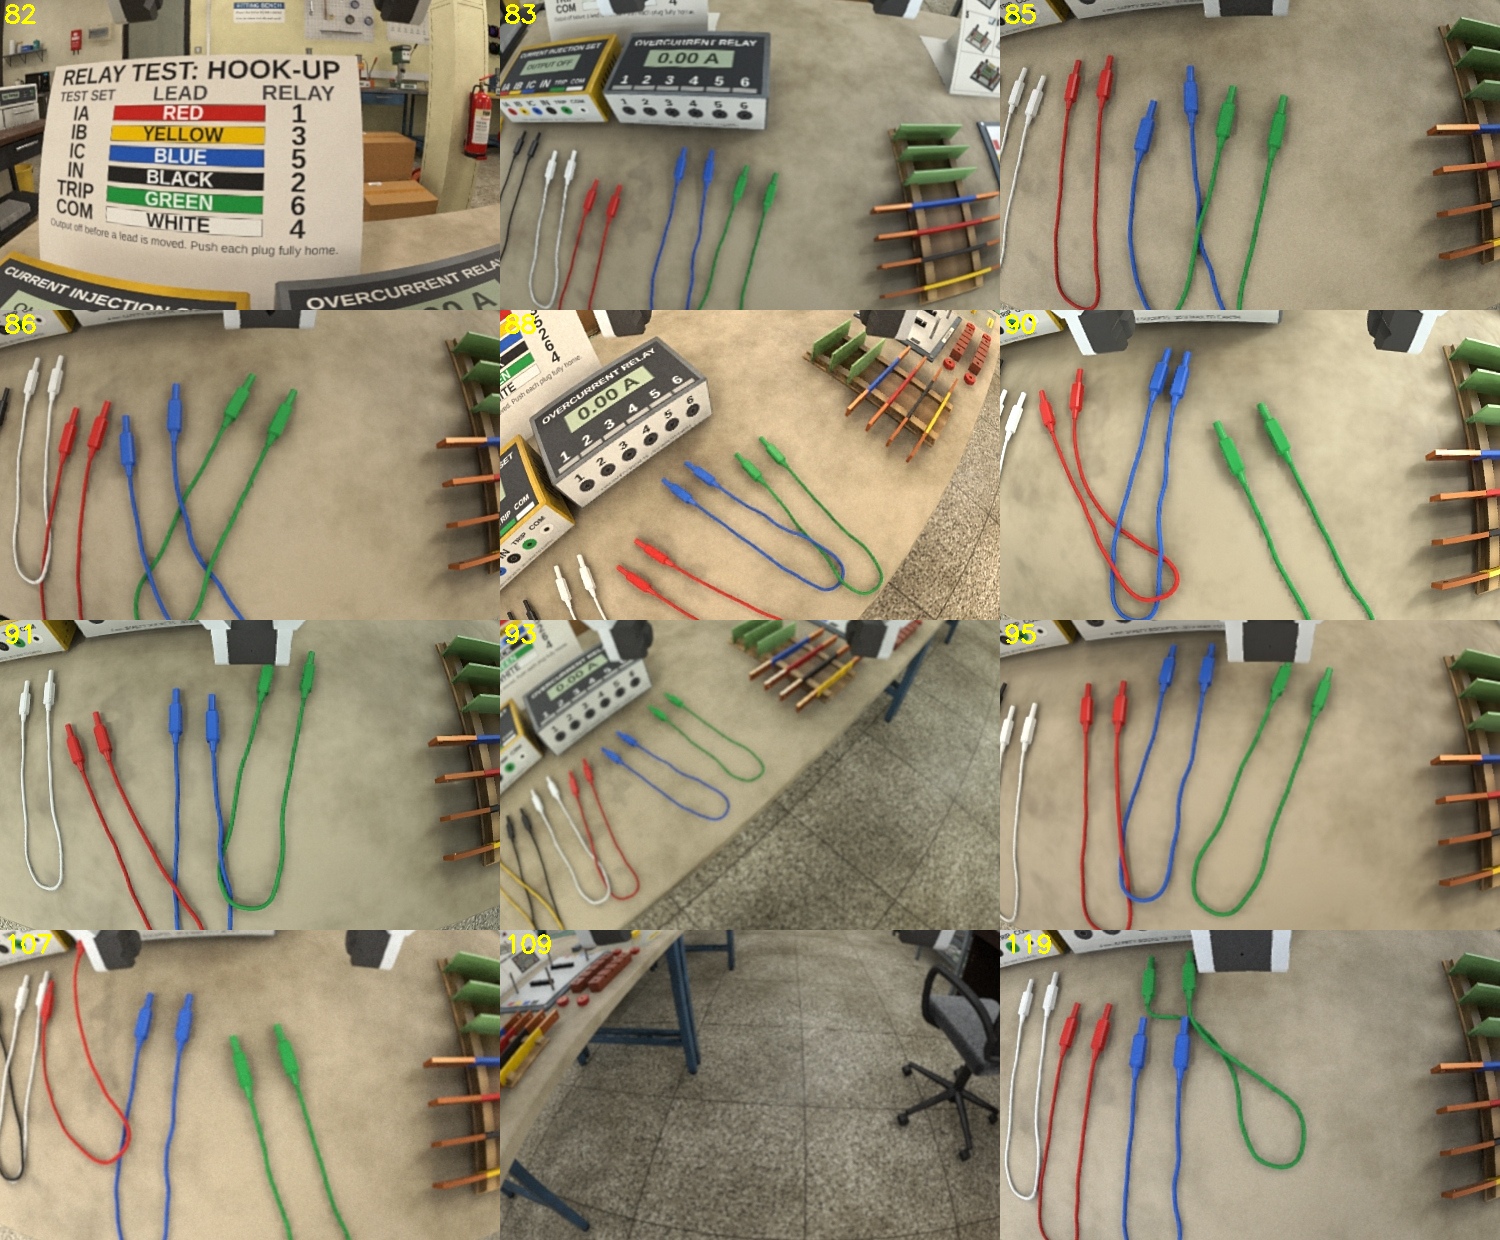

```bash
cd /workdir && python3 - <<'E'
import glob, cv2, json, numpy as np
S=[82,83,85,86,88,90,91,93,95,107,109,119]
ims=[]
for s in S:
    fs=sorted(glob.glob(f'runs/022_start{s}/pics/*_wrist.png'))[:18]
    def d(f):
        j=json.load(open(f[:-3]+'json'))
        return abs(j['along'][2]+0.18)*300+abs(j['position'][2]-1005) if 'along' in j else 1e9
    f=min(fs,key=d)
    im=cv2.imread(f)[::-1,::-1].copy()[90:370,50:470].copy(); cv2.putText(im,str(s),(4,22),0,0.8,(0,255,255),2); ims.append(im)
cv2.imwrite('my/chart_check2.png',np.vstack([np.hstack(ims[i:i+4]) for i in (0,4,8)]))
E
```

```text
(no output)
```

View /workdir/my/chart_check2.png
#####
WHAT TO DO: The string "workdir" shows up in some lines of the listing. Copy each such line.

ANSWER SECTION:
cd /workdir && python3 - <<'E'
View /workdir/my/chart_check2.png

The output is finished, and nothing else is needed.